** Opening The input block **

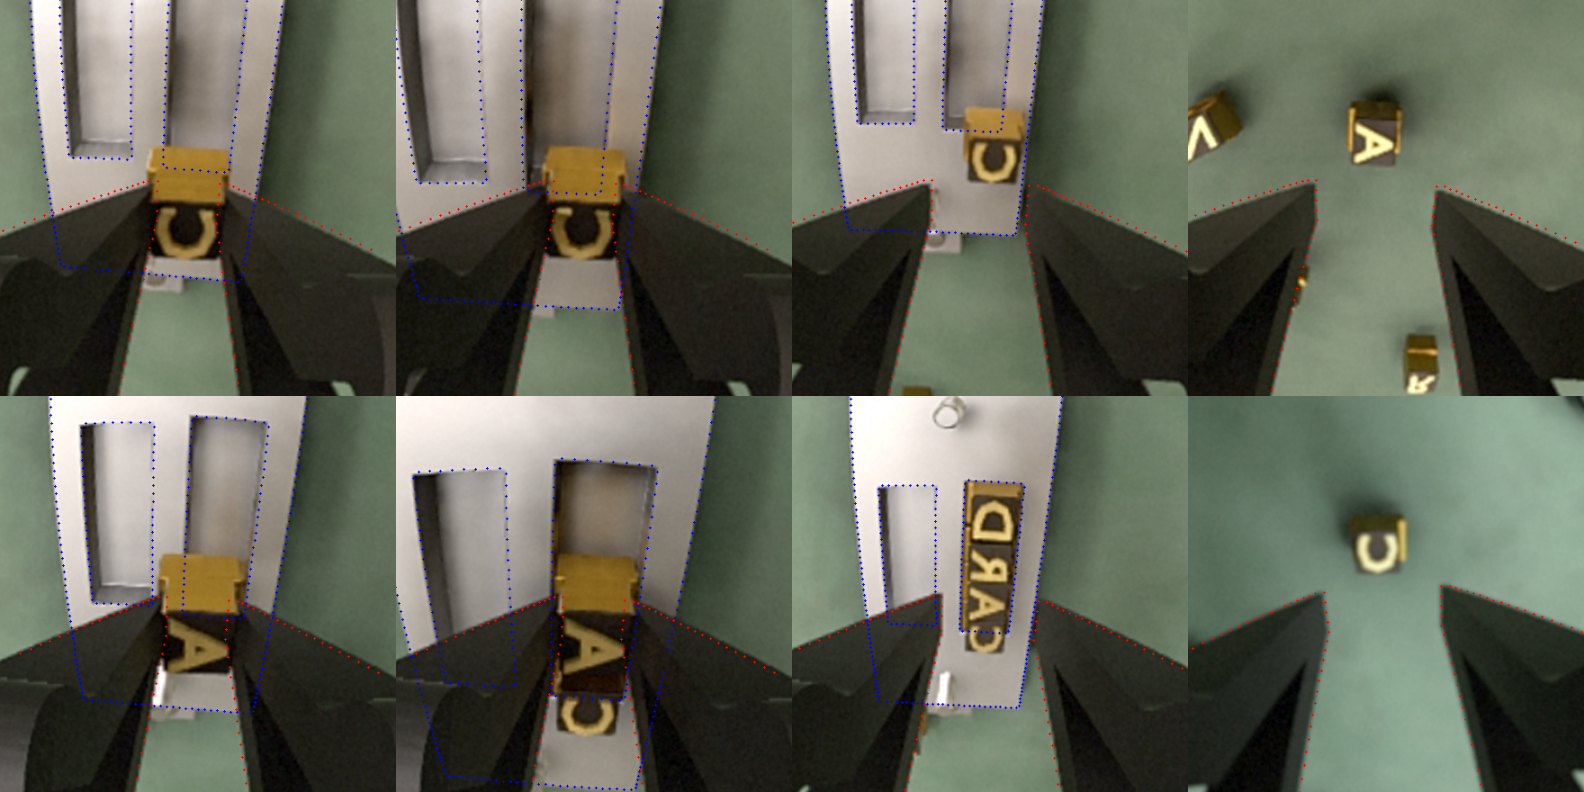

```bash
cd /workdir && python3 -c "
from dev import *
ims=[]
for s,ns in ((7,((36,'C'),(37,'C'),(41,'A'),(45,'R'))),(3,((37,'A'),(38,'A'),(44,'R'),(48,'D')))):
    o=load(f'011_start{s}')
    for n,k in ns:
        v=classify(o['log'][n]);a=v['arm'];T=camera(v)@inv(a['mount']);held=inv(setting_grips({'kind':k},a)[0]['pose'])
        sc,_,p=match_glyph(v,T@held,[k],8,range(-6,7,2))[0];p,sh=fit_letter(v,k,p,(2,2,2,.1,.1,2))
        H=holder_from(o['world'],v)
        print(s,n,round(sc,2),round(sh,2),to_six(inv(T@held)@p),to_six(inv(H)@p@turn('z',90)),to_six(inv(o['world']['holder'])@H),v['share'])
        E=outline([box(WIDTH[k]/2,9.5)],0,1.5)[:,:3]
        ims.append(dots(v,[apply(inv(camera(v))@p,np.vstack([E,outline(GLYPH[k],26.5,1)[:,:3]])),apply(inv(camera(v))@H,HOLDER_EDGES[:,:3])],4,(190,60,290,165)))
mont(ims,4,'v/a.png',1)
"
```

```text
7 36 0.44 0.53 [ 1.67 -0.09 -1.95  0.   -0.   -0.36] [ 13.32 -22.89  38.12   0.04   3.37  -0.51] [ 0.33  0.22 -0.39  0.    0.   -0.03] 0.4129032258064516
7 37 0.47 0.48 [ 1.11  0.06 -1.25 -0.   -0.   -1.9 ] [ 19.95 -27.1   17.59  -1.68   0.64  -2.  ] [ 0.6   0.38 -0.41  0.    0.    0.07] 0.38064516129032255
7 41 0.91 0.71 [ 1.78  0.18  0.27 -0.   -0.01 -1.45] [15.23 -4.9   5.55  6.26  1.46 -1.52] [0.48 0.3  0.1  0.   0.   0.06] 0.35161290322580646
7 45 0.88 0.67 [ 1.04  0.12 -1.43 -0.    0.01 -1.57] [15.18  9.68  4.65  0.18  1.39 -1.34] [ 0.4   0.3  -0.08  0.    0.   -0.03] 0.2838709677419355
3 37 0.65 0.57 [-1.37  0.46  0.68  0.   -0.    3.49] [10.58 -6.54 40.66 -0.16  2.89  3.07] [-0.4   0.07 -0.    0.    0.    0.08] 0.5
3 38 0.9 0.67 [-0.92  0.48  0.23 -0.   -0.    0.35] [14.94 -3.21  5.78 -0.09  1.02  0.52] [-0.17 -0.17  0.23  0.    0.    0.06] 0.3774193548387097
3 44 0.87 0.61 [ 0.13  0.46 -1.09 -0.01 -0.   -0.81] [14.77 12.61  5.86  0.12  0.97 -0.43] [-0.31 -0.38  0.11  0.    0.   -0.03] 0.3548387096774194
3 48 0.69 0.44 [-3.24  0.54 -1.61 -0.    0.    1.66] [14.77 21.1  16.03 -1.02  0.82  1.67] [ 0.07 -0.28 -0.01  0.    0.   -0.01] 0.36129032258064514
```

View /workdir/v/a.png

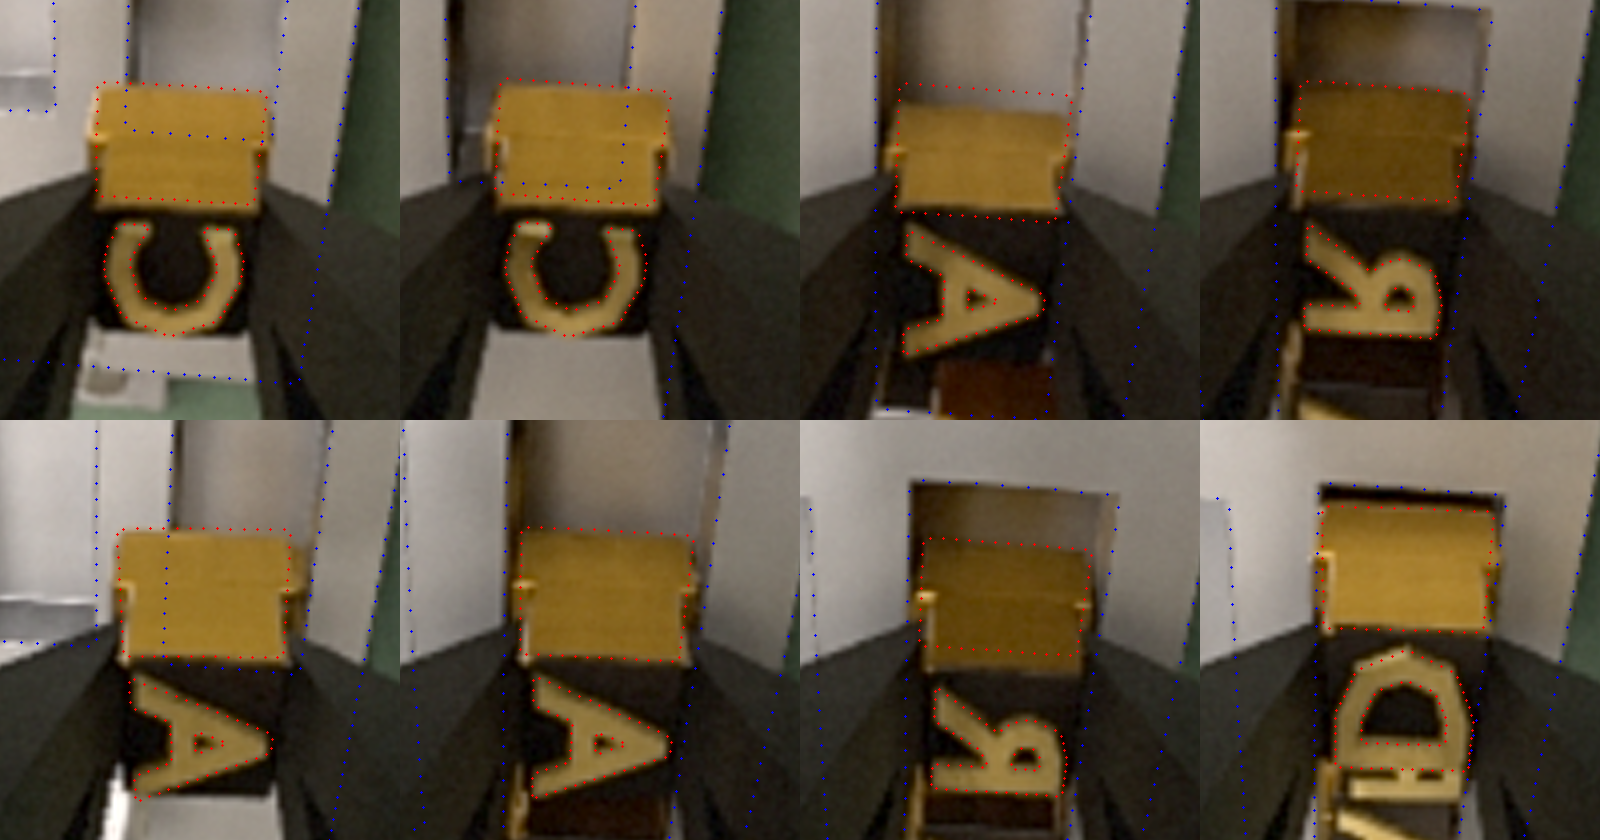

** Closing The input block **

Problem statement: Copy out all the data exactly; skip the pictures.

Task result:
```bash
cd /workdir && python3 -c "
from dev import *
ims=[]
for s,ns in ((7,((36,'C'),(37,'C'),(41,'A'),(45,'R'))),(3,((37,'A'),(38,'A'),(44,'R'),(48,'D')))):
    o=load(f'011_start{s}')
    for n,k in ns:
        v=classify(o['log'][n]);a=v['arm'];T=camera(v)@inv(a['mount']);held=inv(setting_grips({'kind':k},a)[0]['pose'])
        sc,_,p=match_glyph(v,T@held,[k],8,range(-6,7,2))[0];p,sh=fit_letter(v,k,p,(2,2,2,.1,.1,2))
        H=holder_from(o['world'],v)
        print(s,n,round(sc,2),round(sh,2),to_six(inv(T@held)@p),to_six(inv(H)@p@turn('z',90)),to_six(inv(o['world']['holder'])@H),v['share'])
        E=outline([box(WIDTH[k]/2,9.5)],0,1.5)[:,:3]
        ims.append(dots(v,[apply(inv(camera(v))@p,np.vstack([E,outline(GLYPH[k],26.5,1)[:,:3]])),apply(inv(camera(v))@H,HOLDER_EDGES[:,:3])],4,(190,60,290,165)))
mont(ims,4,'v/a.png',1)
"
```

```text
7 36 0.44 0.53 [ 1.67 -0.09 -1.95  0.   -0.   -0.36] [ 13.32 -22.89  38.12   0.04   3.37  -0.51] [ 0.33  0.22 -0.39  0.    0.   -0.03] 0.4129032258064516
7 37 0.47 0.48 [ 1.11  0.06 -1.25 -0.   -0.   -1.9 ] [ 19.95 -27.1   17.59  -1.68   0.64  -2.  ] [ 0.6   0.38 -0.41  0.    0.    0.07] 0.38064516129032255
7 41 0.91 0.71 [ 1.78  0.18  0.27 -0.   -0.01 -1.45] [15.23 -4.9   5.55  6.26  1.46 -1.52] [0.48 0.3  0.1  0.   0.   0.06] 0.35161290322580646
7 45 0.88 0.67 [ 1.04  0.12 -1.43 -0.    0.01 -1.57] [15.18  9.68  4.65  0.18  1.39 -1.34] [ 0.4   0.3  -0.08  0.    0.   -0.03] 0.2838709677419355
3 37 0.65 0.57 [-1.37  0.46  0.68  0.   -0.    3.49] [10.58 -6.54 40.66 -0.16  2.89  3.07] [-0.4   0.07 -0.    0.    0.    0.08] 0.5
3 38 0.9 0.67 [-0.92  0.48  0.23 -0.   -0.    0.35] [14.94 -3.21  5.78 -0.09  1.02  0.52] [-0.17 -0.17  0.23  0.    0.    0.06] 0.3774193548387097
3 44 0.87 0.61 [ 0.13  0.46 -1.09 -0.01 -0.   -0.81] [14.77 12.61  5.86  0.12  0.97 -0.43] [-0.31 -0.38  0.11  0.    0.   -0.03] 0.3548387096774194
3 48 0.69 0.44 [-3.24  0.54 -1.61 -0.    0.    1.66] [14.77 21.1  16.03 -1.02  0.82  1.67] [ 0.07 -0.28 -0.01  0.    0.   -0.01] 0.36129032258064514
```

View /workdir/v/a.png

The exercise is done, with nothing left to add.